The US Justice Department’s failed bid to bring an English former HSBC trader to the US for trial is an unexpected show of strength by UK courts against the long arm of US law enforcement, UK extradition lawyers say.
The High Court of England and Wales refused on 31 July the US government’s request to extradite former HSBC trader Stuart Scott from the UK to face fraud charges in New York.
In the decision, Lord Chief Justice Males invoked the forum bar – a rarely used protection introduced into the UK Extradition Act in 2013 – to reject the US government’s 31 January extradition request.

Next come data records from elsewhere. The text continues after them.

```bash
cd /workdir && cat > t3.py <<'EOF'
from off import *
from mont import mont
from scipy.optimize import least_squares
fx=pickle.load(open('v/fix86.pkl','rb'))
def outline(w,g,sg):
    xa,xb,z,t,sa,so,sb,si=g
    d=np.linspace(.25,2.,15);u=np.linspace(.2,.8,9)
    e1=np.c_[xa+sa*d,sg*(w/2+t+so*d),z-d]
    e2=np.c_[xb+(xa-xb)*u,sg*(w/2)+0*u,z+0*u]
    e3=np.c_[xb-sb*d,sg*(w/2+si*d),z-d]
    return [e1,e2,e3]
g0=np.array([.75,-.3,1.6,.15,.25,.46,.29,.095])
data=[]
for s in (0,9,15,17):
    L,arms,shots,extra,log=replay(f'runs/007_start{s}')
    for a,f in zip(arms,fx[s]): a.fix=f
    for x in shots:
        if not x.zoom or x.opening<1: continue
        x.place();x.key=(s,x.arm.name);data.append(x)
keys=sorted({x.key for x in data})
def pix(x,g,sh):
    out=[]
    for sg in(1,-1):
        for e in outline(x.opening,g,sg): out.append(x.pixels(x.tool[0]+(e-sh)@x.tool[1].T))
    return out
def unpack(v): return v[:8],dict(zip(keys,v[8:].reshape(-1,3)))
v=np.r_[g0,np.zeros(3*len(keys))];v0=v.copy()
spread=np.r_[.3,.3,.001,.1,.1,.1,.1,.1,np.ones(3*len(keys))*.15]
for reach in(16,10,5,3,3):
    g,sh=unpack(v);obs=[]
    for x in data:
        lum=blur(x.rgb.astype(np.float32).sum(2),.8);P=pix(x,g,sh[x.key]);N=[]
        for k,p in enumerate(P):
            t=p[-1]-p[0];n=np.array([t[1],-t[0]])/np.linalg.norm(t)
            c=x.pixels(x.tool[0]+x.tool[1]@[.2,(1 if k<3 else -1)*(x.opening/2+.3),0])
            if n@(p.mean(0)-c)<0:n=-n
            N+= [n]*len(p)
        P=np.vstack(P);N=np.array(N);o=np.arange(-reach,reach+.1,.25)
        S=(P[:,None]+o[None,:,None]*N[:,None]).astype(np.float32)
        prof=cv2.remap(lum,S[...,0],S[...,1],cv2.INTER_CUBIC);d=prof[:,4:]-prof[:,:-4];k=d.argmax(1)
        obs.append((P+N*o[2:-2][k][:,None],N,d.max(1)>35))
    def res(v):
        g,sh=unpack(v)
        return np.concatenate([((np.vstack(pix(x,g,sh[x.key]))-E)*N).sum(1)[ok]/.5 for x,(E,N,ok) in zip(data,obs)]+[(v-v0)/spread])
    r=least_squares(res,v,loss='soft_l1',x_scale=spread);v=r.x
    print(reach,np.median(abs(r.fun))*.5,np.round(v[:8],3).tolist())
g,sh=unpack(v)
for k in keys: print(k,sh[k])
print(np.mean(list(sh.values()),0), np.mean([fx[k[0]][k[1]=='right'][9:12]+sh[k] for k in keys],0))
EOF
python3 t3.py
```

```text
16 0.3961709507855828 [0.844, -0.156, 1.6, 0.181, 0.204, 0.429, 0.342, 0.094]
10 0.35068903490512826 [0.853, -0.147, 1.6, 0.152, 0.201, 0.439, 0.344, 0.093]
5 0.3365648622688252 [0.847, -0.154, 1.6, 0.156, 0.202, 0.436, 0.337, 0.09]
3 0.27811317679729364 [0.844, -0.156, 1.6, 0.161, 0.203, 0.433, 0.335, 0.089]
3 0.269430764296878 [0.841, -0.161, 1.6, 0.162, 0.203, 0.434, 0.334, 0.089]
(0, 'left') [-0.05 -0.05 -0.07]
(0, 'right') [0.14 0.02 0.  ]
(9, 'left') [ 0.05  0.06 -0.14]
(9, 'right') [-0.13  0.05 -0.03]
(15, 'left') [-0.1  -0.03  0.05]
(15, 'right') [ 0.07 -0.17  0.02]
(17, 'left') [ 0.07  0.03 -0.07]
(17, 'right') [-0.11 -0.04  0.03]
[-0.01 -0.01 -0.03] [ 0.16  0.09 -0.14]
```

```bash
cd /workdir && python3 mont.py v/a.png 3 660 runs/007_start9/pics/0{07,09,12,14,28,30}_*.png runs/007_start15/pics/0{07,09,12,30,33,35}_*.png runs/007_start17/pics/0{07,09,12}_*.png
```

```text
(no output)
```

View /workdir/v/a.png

“It’s a lesson to extradition lawyers that the forum bar doesn’t just apply in cases of hackers who might generate public sympathy, but also to individuals in white-collar matters,” Andrew Smith, at Corker Binning in London, told GIR.
“US prosecutors will have to get smarter about extradition and more clearly identify US victims and how the conduct harmed a US institution to avoid falling into the same trap,” Smith said.
Andrew additionally commented:
“Anyone who thought that the Lauri Love case was a one-off was mistaken. Most of the harm in Mr Scott’s case took place in the UK and Mr Scott has numerous personal connections to the UK. His case demonstrates that the “forum bar” has real teeth – and the High Court are willing to use it against one of our oldest allies. It is a clear rebuke to the infamously long arm of the US law.”